A felicidade ou a tristeza não são obras do acaso. Existem situações na vida que não temos a menor possibilidade de escolha, mas existem tantas outras que temos mais possibilidade de escolha do que imaginamos ter.

Quando um paciente procura terapia, comumente ele não reconhece algumas questões que são determinantes em sua vida, nos caminhamos que costuma tomar. O estudo do inconsciente nos mostra que o homem não tem o poder de decisão que imagina ter, mas nem por isso o torna uma vítima. Ele é sim autor da sua própria história, ou ao menos de boa parte dela.

A psicoterapia proporciona um olhar para as atitudes, mas principalmente um olhar para dentro, para as motivações inconscientes de tal ato.
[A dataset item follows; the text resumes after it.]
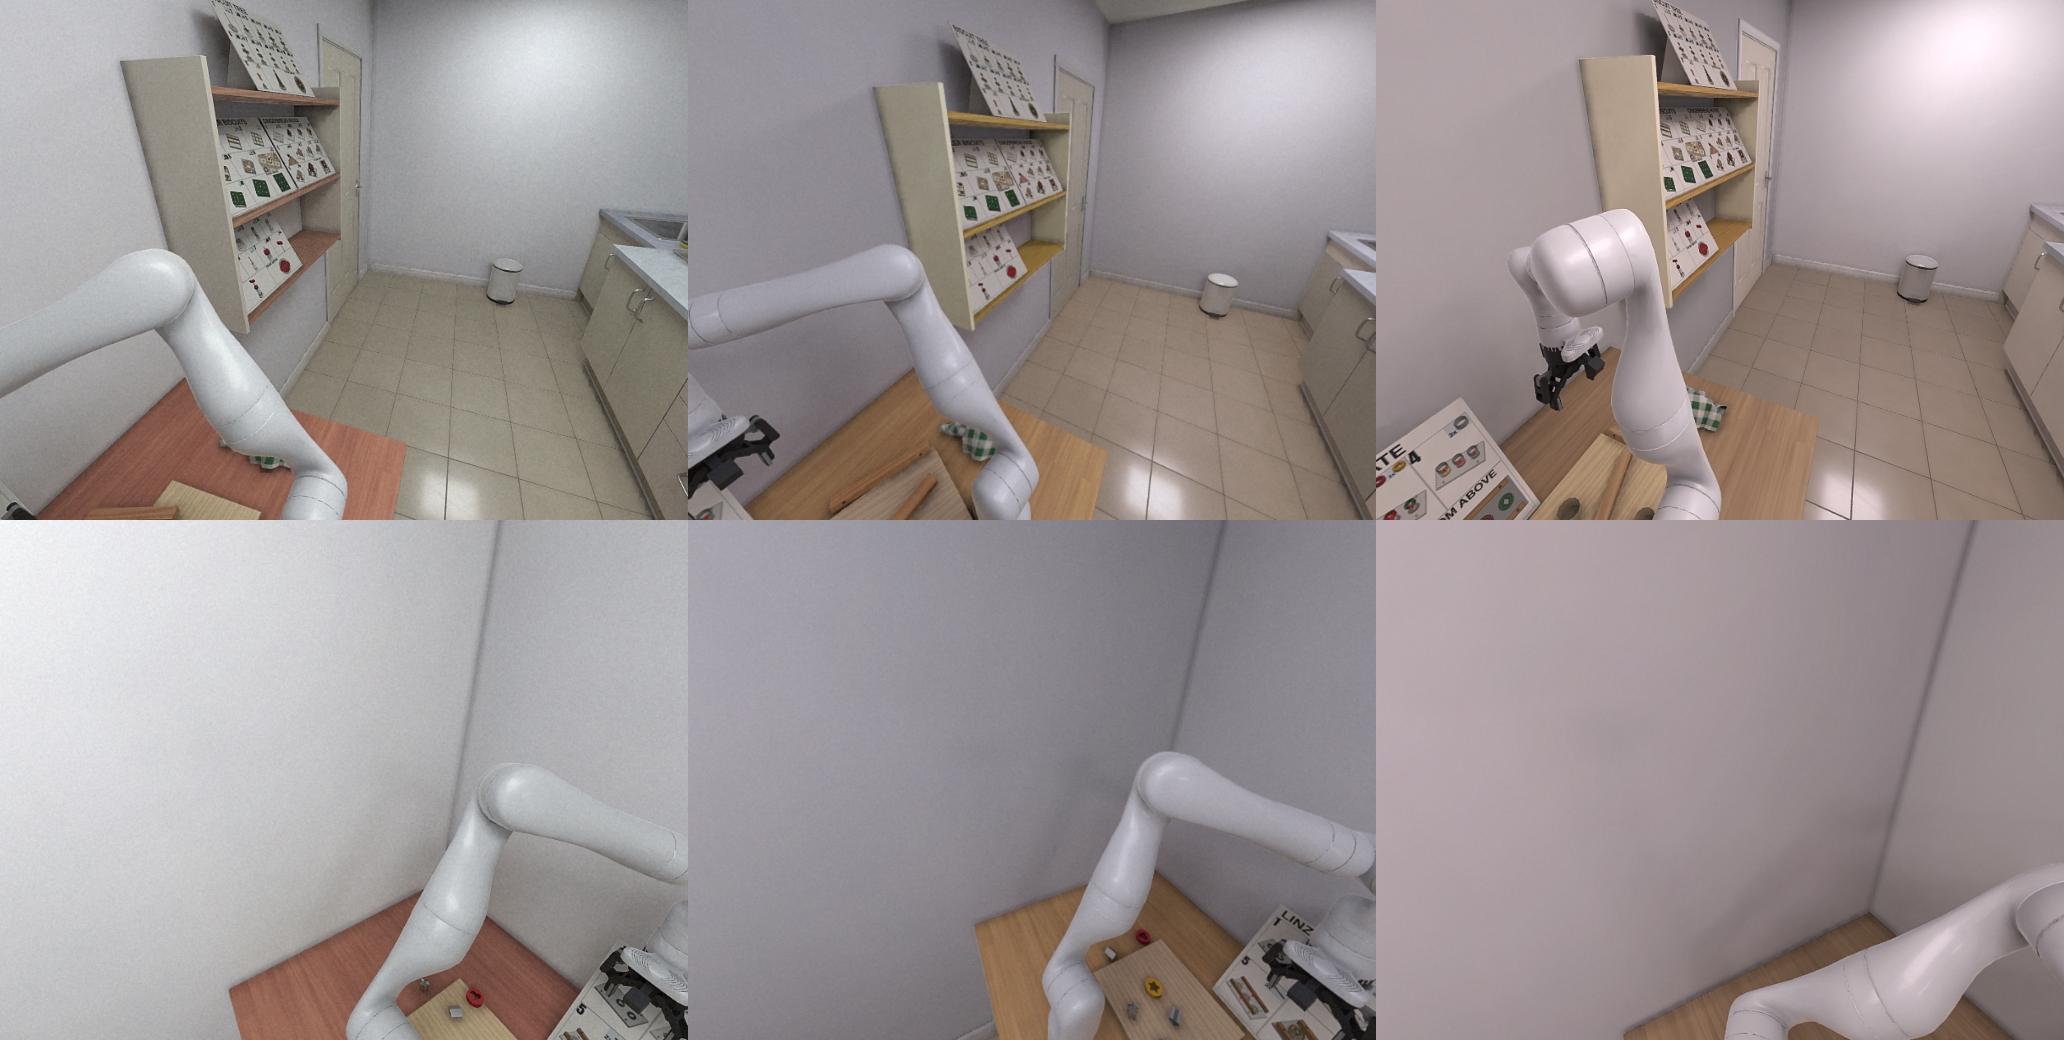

Aquilo que não nos damos conta, aquilo que em muitos momentos nos faz sofrer e é de nossa total responsabilidade.

Um sintoma origina-se de elementos inconscientes da vida psíquica de uma pessoa. O inconsciente guarda a maior parte da nossa vida mental. Ele também se manifesta nos sonho e em atos falhos. Ele é movido por fantasias, ideias que estão ali ativas. Como diria Freud, ele é sutil mas não descansa até ser ouvido.

Aprender a pensar sobre, reconhecer funcionamentos, tendências, abre a possibilidade para uma pessoa modificar atitudes, modificar escolhas em sua vida. Em minha prática clínica observo como os pacientes vão gradativamente modificando suas histórias na medida em que vão se reconhecendo. Olhar para certas intenções inconscientes pode abrir a possibilidade de escolher novos caminhos, de deixar para traz aquilo que não queremos para nosso futuro.